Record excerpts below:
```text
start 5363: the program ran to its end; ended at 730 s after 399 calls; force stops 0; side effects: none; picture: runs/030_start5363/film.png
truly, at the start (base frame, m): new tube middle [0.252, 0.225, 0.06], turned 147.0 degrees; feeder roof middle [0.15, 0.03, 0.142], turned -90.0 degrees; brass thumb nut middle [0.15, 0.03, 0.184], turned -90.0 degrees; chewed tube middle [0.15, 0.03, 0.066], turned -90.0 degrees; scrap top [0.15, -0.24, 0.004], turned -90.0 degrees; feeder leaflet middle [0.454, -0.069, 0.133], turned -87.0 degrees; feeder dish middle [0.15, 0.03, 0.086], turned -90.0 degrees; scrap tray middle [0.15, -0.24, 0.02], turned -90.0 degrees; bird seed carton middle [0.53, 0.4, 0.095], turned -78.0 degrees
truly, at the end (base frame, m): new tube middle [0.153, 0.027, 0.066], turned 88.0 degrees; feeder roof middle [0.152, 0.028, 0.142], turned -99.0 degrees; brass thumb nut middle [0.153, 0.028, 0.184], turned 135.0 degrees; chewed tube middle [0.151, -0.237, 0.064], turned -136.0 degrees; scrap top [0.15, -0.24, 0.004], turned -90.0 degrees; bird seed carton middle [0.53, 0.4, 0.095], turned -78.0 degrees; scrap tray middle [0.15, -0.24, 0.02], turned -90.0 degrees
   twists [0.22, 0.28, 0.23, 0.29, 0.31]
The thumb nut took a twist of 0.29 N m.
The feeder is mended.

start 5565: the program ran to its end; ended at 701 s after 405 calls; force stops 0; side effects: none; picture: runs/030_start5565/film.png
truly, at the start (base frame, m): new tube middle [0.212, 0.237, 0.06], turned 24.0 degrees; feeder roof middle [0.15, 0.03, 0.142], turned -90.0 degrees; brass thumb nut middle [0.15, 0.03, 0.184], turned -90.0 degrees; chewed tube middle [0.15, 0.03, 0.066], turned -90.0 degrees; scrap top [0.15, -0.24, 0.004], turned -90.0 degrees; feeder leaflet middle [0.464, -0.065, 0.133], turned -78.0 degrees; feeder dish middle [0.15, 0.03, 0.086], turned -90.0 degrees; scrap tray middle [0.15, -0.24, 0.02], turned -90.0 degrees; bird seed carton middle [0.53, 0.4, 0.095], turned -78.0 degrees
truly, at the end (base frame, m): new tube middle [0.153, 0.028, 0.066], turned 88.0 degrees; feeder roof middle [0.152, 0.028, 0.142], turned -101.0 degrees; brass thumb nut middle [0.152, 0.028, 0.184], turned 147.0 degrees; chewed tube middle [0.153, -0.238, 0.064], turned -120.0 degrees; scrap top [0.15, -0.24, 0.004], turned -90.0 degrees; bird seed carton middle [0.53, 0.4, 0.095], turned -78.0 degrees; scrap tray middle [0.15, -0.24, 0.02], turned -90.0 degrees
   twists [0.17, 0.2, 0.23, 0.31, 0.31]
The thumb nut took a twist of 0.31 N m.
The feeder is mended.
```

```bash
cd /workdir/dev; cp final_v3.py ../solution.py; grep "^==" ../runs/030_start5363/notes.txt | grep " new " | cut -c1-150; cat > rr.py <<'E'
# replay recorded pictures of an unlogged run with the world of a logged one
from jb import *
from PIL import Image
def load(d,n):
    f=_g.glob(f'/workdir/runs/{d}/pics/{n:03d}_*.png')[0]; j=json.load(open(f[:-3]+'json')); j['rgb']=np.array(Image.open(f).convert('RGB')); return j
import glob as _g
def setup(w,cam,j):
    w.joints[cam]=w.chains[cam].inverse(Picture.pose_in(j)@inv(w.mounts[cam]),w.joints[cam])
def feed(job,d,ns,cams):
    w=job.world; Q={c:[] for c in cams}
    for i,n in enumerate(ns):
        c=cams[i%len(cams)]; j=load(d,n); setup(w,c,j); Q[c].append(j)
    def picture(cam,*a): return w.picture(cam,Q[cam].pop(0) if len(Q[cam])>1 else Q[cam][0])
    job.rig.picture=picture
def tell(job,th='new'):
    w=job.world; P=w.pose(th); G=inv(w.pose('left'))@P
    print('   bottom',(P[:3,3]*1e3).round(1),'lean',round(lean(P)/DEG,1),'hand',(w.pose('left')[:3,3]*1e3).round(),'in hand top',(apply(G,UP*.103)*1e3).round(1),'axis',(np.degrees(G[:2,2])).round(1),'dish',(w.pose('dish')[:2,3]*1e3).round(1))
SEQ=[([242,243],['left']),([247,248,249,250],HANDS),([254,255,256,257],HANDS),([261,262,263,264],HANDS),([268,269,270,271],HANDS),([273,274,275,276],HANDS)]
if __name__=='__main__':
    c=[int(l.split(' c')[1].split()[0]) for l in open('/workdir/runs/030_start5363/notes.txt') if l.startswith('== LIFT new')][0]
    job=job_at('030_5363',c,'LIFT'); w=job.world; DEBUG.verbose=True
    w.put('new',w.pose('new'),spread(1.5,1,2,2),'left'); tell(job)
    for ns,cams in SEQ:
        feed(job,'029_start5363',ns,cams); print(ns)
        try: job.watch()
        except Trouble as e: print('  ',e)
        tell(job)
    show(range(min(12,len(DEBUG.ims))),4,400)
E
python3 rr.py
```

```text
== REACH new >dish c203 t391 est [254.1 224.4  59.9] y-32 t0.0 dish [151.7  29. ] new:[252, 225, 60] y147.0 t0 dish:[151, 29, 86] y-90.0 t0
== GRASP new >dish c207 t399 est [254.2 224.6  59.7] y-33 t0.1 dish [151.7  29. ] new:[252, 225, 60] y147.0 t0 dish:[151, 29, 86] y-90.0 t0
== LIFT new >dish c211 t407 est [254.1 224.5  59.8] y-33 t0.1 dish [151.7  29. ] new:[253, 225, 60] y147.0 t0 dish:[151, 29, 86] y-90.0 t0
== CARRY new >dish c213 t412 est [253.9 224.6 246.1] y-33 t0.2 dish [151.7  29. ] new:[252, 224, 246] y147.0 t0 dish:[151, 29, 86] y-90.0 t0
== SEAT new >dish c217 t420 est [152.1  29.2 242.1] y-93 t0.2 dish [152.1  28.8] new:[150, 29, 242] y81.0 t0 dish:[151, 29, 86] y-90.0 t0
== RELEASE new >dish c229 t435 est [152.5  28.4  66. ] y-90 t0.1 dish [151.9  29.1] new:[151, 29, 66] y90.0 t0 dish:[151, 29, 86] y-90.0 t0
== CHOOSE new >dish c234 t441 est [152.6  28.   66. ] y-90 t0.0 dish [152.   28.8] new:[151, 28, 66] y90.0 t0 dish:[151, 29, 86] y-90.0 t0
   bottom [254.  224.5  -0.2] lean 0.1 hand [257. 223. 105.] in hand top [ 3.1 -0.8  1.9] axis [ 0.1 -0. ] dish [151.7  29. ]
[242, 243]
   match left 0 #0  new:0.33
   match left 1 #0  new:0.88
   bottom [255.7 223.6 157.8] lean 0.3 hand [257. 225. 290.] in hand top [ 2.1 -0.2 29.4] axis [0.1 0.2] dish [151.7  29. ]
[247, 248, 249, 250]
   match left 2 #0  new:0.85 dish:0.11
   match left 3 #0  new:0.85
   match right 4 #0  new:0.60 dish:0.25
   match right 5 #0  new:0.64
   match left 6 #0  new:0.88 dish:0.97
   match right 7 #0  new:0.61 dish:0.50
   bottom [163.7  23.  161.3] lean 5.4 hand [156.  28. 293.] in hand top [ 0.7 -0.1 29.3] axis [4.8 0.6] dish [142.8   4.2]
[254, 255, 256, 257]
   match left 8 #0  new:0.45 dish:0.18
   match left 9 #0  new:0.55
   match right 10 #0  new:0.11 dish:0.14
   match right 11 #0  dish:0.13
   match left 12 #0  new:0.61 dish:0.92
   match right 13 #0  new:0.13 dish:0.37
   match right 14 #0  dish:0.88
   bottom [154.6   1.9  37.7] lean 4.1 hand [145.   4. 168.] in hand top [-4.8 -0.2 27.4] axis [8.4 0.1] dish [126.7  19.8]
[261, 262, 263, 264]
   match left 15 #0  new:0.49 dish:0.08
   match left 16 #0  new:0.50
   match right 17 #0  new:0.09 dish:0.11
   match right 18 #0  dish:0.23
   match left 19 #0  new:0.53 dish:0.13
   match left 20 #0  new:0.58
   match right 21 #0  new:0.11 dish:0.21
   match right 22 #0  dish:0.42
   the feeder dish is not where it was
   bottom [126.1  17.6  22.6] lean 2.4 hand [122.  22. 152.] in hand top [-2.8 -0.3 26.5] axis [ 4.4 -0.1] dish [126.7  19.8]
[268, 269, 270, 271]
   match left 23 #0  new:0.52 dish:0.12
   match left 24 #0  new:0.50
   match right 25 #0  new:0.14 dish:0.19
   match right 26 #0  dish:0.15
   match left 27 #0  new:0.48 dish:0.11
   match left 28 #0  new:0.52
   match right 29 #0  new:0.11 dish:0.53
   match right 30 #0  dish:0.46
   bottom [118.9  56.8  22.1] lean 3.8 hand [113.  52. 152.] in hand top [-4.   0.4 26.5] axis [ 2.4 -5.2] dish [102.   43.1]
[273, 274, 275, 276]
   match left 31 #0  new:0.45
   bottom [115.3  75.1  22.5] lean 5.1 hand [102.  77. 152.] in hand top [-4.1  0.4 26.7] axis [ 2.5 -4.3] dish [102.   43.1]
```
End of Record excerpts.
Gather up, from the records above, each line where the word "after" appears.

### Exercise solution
start 5363: the program ran to its end; ended at 730 s after 399 calls; force stops 0; side effects: none; picture: runs/030_start5363/film.png
start 5565: the program ran to its end; ended at 701 s after 405 calls; force stops 0; side effects: none; picture: runs/030_start5565/film.png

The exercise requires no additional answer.